隨從們看著自家王上這猶如撥開雲霧見月明,枯藤老樹逢新春的模樣,都感覺有點無所適從。

“孤要帶他去周遊中陸。”

秦繹說:“往後孤都順著他,陪著他,他想做什麽就做什麽。只要不殺無辜之人,即便要血祭,孤給他隨便咬就是了。”

他一邊說著話,還一邊捂住只停在樹幹上的七星瓢蟲。

用小瓷罐扣住了,小心翼翼合上蓋。輕輕晃動著小瓷罐的時候,還能聽裏頭蟲子輕輕撲簌翅膀的聲音。

他們這時正走過林間,稀稀疏疏的陽光落了下來,照在秦繹身上。

秦繹的臉上帶著笑,顯出一種異常輕快放松的神態,仿佛未來等待著他的全是美好與欣喜。

“長墨,孤想將這世間的所有美好之物,都送到他面前。”

他說。

……那時,秦繹還尚只以為慕子翎是簡單的“負氣出走”而已。

他盤算著,大抵只需要四五天就能追上慕子翎。而只要他追上他,償贖他,就總有機會將曾經的虧欠一一償贖。

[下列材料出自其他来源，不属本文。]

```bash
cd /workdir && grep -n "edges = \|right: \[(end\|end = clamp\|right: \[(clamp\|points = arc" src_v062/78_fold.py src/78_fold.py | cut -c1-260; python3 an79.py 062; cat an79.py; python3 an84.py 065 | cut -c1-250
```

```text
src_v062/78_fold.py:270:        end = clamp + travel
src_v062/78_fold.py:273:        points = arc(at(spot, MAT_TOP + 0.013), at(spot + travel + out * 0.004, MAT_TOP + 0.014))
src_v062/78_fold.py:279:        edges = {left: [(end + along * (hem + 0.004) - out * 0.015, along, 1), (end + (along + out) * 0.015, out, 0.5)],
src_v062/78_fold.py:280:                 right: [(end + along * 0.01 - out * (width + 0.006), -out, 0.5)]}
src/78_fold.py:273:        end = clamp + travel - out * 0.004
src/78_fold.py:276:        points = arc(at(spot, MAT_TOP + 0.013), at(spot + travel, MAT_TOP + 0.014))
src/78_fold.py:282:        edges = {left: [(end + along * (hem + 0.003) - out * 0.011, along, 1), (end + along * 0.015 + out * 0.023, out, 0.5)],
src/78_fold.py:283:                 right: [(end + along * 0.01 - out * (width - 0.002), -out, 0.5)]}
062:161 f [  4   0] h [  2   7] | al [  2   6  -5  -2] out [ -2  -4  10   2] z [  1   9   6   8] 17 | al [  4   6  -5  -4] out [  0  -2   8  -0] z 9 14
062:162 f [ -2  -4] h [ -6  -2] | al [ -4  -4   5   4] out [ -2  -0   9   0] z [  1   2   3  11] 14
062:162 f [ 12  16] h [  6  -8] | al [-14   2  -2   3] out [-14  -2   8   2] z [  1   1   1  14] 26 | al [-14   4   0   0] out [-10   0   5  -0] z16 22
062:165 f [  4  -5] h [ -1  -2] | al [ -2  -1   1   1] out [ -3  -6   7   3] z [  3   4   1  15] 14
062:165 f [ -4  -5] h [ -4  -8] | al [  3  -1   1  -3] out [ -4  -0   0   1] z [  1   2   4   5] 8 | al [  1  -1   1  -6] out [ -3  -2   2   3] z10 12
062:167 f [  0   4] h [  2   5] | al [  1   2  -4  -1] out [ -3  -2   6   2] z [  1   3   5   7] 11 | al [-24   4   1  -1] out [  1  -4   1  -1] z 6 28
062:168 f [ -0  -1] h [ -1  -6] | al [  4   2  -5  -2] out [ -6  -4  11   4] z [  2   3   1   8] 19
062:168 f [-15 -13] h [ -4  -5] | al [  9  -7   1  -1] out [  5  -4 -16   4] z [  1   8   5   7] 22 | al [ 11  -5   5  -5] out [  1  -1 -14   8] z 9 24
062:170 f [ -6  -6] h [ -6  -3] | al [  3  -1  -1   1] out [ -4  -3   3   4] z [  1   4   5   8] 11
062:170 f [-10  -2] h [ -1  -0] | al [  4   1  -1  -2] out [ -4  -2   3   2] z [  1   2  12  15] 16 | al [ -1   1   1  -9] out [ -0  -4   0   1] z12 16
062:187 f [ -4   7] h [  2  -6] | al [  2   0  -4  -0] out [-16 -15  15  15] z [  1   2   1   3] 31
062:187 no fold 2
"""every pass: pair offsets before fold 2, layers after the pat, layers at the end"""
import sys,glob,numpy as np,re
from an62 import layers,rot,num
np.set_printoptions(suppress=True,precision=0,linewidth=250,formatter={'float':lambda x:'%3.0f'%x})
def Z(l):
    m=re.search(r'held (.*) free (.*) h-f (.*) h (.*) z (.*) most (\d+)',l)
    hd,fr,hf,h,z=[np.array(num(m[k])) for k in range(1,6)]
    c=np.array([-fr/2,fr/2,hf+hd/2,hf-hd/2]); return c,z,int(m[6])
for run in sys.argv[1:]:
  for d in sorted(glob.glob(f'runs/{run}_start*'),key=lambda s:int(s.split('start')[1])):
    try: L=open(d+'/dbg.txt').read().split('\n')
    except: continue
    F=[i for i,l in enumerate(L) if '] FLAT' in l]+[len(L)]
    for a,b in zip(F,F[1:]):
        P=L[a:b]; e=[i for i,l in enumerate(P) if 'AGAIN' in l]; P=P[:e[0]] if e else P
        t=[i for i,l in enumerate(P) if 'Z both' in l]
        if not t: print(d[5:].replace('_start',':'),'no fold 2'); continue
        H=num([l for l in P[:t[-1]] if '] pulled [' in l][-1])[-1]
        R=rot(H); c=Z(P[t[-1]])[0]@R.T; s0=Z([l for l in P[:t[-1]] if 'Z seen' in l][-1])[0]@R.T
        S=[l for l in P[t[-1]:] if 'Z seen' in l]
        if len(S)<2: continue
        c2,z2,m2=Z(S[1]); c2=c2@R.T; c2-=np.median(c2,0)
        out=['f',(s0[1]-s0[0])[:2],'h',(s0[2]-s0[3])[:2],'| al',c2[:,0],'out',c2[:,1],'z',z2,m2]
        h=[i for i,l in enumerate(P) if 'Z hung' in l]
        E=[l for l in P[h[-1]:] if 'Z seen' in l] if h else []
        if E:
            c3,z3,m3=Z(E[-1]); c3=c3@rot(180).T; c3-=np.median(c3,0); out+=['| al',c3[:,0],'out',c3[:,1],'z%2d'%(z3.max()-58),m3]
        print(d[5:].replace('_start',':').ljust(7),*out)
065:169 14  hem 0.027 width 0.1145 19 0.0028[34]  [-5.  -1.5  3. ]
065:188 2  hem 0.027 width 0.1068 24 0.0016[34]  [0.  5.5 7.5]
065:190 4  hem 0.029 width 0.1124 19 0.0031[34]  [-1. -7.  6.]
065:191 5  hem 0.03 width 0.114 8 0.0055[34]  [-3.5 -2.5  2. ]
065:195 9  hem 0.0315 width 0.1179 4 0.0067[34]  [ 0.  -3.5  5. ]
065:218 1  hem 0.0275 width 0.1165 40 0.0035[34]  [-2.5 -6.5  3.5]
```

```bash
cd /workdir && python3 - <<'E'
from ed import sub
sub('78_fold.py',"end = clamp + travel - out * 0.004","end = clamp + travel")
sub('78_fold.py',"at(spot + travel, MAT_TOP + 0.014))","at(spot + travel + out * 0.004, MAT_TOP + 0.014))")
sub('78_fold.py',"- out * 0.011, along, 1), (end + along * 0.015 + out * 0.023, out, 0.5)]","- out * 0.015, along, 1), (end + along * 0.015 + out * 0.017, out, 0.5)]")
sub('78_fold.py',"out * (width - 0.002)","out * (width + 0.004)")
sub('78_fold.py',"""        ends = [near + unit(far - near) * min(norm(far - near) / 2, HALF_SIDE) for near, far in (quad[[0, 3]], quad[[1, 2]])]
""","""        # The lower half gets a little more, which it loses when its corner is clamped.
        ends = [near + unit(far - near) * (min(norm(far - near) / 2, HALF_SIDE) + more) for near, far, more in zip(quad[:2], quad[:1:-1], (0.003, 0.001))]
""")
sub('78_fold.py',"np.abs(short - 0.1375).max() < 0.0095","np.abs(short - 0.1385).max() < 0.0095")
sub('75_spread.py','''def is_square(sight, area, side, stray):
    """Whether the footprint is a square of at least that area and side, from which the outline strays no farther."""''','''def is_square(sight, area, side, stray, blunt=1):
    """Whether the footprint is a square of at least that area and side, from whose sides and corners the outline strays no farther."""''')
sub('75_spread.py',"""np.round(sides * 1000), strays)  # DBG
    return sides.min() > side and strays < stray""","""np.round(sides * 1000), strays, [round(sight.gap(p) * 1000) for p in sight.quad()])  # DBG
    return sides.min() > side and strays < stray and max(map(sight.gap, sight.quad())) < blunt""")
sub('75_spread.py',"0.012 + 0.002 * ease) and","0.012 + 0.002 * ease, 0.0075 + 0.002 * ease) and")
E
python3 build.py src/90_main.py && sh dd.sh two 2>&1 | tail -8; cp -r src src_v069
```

……可是,秦繹不知道他所期待的“五天後”永遠不會到來。

他們就像永遠保持著一段距離的兩條星軌一樣,總是在彼此錯過。

這是第十六天中的第七天。

秦繹也走出了赤楓關,慕子翎剛離開咫尺城。

王為良的探子時不時會在傳回的慕子翎蹤跡中,附上慕子翎個別刹那的畫像。